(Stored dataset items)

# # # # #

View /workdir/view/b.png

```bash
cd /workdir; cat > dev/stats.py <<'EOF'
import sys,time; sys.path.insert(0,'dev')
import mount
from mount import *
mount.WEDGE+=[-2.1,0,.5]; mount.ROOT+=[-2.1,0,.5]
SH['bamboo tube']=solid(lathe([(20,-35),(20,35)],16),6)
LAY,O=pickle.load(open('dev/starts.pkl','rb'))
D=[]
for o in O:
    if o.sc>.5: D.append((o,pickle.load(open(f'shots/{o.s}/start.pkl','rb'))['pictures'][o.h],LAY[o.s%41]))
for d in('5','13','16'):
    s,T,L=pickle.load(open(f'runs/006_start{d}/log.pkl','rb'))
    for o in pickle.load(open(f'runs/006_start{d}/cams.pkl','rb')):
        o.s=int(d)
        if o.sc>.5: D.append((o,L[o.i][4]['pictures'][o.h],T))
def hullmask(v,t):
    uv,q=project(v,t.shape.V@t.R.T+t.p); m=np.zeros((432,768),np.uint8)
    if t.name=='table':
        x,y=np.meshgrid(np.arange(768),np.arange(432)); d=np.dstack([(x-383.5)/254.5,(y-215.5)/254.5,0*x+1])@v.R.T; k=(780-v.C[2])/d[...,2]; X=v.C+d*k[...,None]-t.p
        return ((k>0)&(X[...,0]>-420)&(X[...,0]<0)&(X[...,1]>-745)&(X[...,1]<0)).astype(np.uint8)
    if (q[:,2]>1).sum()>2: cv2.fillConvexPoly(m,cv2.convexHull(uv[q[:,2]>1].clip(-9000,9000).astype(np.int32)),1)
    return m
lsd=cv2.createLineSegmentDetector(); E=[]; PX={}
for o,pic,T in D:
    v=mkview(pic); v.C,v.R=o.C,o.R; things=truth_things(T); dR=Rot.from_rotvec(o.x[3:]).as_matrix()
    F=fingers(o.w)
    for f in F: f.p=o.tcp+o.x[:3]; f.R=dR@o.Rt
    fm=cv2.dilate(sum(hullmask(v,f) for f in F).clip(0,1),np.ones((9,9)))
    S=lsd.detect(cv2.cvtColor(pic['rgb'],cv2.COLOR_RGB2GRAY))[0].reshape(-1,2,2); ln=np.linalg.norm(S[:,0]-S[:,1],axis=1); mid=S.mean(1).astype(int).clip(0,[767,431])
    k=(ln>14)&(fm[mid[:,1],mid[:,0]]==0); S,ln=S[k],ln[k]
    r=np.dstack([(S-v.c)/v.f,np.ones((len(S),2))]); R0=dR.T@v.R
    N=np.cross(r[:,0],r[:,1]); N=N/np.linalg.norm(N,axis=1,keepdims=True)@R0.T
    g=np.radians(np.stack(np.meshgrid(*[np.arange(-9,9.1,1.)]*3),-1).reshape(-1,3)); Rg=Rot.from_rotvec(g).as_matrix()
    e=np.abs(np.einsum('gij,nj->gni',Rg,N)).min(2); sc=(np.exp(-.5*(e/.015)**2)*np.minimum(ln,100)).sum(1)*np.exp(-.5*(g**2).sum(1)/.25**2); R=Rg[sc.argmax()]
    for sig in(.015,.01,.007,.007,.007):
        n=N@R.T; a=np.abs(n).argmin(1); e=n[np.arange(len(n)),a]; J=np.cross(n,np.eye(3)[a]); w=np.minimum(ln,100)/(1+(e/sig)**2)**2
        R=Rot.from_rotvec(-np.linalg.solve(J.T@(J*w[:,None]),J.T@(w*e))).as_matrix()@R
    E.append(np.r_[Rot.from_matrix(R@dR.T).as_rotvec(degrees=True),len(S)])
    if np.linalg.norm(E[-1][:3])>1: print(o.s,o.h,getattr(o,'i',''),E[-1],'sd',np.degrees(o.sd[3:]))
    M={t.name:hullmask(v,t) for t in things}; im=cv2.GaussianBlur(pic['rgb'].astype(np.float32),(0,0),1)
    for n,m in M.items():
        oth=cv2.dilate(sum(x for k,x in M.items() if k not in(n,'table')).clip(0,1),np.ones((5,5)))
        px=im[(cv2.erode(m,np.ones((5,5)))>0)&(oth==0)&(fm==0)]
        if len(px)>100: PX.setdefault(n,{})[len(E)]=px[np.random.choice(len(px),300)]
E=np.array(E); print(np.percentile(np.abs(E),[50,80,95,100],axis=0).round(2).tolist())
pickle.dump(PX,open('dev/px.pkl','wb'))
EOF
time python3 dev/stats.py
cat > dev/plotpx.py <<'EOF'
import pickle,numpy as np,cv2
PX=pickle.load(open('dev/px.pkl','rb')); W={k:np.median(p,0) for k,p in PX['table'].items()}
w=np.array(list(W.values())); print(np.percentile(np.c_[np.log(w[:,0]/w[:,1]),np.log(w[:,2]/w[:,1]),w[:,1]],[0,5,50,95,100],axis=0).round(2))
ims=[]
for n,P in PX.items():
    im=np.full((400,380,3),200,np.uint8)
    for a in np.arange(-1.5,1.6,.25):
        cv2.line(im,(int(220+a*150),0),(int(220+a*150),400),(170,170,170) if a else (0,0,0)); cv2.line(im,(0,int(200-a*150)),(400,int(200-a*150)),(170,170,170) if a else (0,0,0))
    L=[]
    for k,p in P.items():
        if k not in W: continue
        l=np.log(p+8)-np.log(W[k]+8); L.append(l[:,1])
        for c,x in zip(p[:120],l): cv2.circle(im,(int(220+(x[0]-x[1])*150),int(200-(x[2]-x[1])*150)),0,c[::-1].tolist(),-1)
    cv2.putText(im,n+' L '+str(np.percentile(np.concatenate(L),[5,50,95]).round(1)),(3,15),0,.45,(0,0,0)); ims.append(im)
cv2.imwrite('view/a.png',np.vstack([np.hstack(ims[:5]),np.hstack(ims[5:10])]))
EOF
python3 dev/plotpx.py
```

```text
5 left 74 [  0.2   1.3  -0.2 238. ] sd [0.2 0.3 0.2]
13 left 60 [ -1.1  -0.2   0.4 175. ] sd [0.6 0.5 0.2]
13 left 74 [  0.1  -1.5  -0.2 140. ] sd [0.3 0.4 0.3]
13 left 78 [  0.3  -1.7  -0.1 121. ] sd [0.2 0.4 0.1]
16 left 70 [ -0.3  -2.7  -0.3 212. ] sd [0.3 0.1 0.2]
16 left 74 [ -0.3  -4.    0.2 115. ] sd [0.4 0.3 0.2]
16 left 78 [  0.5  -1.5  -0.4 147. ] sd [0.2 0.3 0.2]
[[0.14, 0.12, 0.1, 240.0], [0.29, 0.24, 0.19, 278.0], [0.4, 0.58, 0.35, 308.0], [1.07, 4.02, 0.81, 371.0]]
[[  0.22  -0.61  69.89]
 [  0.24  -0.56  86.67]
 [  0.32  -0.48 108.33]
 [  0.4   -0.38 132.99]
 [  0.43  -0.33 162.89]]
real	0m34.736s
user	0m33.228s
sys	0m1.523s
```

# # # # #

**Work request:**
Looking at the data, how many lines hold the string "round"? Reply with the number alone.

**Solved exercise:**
3